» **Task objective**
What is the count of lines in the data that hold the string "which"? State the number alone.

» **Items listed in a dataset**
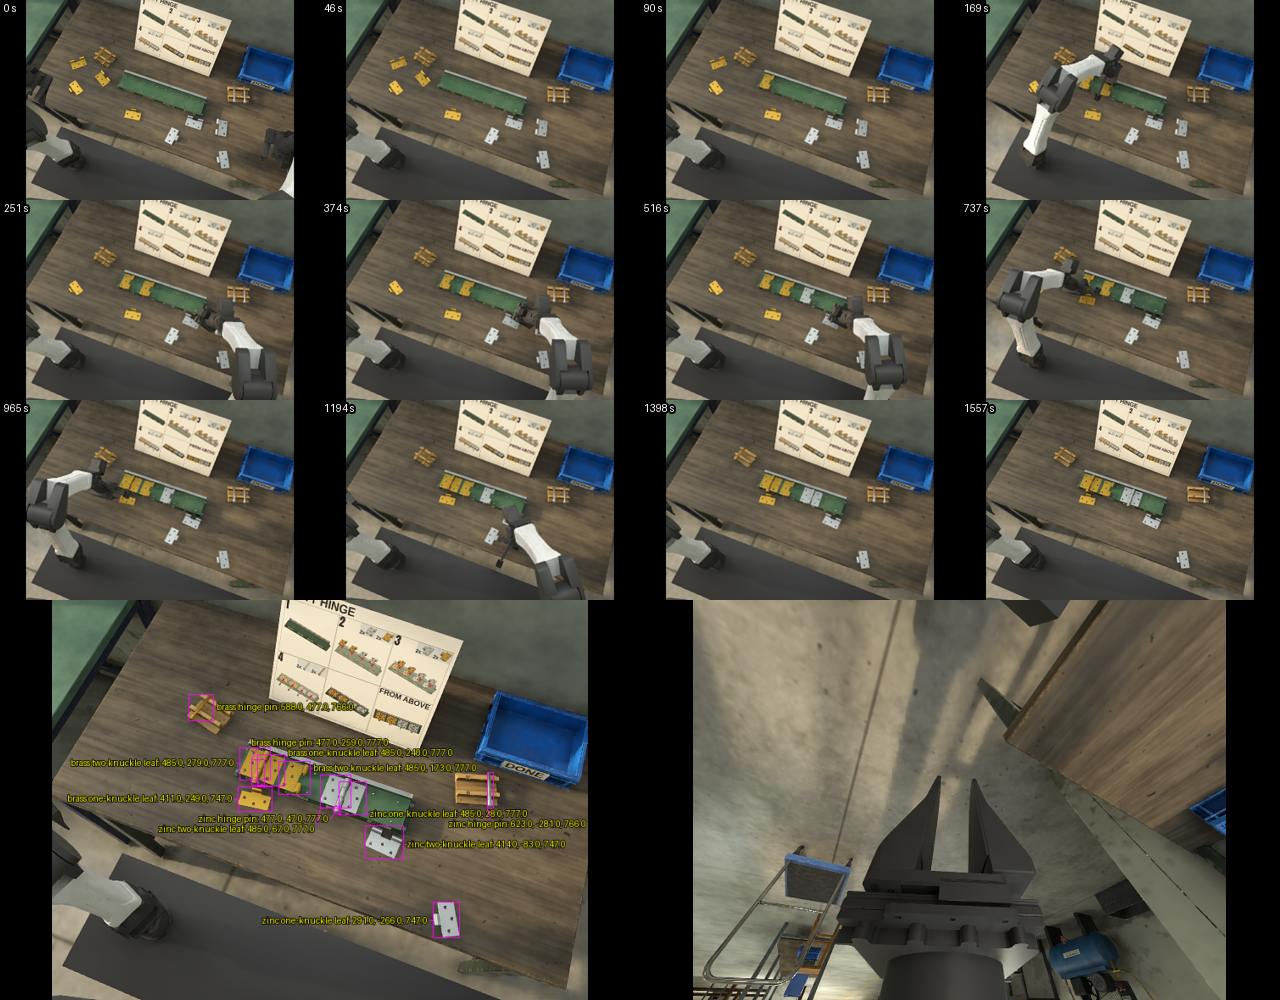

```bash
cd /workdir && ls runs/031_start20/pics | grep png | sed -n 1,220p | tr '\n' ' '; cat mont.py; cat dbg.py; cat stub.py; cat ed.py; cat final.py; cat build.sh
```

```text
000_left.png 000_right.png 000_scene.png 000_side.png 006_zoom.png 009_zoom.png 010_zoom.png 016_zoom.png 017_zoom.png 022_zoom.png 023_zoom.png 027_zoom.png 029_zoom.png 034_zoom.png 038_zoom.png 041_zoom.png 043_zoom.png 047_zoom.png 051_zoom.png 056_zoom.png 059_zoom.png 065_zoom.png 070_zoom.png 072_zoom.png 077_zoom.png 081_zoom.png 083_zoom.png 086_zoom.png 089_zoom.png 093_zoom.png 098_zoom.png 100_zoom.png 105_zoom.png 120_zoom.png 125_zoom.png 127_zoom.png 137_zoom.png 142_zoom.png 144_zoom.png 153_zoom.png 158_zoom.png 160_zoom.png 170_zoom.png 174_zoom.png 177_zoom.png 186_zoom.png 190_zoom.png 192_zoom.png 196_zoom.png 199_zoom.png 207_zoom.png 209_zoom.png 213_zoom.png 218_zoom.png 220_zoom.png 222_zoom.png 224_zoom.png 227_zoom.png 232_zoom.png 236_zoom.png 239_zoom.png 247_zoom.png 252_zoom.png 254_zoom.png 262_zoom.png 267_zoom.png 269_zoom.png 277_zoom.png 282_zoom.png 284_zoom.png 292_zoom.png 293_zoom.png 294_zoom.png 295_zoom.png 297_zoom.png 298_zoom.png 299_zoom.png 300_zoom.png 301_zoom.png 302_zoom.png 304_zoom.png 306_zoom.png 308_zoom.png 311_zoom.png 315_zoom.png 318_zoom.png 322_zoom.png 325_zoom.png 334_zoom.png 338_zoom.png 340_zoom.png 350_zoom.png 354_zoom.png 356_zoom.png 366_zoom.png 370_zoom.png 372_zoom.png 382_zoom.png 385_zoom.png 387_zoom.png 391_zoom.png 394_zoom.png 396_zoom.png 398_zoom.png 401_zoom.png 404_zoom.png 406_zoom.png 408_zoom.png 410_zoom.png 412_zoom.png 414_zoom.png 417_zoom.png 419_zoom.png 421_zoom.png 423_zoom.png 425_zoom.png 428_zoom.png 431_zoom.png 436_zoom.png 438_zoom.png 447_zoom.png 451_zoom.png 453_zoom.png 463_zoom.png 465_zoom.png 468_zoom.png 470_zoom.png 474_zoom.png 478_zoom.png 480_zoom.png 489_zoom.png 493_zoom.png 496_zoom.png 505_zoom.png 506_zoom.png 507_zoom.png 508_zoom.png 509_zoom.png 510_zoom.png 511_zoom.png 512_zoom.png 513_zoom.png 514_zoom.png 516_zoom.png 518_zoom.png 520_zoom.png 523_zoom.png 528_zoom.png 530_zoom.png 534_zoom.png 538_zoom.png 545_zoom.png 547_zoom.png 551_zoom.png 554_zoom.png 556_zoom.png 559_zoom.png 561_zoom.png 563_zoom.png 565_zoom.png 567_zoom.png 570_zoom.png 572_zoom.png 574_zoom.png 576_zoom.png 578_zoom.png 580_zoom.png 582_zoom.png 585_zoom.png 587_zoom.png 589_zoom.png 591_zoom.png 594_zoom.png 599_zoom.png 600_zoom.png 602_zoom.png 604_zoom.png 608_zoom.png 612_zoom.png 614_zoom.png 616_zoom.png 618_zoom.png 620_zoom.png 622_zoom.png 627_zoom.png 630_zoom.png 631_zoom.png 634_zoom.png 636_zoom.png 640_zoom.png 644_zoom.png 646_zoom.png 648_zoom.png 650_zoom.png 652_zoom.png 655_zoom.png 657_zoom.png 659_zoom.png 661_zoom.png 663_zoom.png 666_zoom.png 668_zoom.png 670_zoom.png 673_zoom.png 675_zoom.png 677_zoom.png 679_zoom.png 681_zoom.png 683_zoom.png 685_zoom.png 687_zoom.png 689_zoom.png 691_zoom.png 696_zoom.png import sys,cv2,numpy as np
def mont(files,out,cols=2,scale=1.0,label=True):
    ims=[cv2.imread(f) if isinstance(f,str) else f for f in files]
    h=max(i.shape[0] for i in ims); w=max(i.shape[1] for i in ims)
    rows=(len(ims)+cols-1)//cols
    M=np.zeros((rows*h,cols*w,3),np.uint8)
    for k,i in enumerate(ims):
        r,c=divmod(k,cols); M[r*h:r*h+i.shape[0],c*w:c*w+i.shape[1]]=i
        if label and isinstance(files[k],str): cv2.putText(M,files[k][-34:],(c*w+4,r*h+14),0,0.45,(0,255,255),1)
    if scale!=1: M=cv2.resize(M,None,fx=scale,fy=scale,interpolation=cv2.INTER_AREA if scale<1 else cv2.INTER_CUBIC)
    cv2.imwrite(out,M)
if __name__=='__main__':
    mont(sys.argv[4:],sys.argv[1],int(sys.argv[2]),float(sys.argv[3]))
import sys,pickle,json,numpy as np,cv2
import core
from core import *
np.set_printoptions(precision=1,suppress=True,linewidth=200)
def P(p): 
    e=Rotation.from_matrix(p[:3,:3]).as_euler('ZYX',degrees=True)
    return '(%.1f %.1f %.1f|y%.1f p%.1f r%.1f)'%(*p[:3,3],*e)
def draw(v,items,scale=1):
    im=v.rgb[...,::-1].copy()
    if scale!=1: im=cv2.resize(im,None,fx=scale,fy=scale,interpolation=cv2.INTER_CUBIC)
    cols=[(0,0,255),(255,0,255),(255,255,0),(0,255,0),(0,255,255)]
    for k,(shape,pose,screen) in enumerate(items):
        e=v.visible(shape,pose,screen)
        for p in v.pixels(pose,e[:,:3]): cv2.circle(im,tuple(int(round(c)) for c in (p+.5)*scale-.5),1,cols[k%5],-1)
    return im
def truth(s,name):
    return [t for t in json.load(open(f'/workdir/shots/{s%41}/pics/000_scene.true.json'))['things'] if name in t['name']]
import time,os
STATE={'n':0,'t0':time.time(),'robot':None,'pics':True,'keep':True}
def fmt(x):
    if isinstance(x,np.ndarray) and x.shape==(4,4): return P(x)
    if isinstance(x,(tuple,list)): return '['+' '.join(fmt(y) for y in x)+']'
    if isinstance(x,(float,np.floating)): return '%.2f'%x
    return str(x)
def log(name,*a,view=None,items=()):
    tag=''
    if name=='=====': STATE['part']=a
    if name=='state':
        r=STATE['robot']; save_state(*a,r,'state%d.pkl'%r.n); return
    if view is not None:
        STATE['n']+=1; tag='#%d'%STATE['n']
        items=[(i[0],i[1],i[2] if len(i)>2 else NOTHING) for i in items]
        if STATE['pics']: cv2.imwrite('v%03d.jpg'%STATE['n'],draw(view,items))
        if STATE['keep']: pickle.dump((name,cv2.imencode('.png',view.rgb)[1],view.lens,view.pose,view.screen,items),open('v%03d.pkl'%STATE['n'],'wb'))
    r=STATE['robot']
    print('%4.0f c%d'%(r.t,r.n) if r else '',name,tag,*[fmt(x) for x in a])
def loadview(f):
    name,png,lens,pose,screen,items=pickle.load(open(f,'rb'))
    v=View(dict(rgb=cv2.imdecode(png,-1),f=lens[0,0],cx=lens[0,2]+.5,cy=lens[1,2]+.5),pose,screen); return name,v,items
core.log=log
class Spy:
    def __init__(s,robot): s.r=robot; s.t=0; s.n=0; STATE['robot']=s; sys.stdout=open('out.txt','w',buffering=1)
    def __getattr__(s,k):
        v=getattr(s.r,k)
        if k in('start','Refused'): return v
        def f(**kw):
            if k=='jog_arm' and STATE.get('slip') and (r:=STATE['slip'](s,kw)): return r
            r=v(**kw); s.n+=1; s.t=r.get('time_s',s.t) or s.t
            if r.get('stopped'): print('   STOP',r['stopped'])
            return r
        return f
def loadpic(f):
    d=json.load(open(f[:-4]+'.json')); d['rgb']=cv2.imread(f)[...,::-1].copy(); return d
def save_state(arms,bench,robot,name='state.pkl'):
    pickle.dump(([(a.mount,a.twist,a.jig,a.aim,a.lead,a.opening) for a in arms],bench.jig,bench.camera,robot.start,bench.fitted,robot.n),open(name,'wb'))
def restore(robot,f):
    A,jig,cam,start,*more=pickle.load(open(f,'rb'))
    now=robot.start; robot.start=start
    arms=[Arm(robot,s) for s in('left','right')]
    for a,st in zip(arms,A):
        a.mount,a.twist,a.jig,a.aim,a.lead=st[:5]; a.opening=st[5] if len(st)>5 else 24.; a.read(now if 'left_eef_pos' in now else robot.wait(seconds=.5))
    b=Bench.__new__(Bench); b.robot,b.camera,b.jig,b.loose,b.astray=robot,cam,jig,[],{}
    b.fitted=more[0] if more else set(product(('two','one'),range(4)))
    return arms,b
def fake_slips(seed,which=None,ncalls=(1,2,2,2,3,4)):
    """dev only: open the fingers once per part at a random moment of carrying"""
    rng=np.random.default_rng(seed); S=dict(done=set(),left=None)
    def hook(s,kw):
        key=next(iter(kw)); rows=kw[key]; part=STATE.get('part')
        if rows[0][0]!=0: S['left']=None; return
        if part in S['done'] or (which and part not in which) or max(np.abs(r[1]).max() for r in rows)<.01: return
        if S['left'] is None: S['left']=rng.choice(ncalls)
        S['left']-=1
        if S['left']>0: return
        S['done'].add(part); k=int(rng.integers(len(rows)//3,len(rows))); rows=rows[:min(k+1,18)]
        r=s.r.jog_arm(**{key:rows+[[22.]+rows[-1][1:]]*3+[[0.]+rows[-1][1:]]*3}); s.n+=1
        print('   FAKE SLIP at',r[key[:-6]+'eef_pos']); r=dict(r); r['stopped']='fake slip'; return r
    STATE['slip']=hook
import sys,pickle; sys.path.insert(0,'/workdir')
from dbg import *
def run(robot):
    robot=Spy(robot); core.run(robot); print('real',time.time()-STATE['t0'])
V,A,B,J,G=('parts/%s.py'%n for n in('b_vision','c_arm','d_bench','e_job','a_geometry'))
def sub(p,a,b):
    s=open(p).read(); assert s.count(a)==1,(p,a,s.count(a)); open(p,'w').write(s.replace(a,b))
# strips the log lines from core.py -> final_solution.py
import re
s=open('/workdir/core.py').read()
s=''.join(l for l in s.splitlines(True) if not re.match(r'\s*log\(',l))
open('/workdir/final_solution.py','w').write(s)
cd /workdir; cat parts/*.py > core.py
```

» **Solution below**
2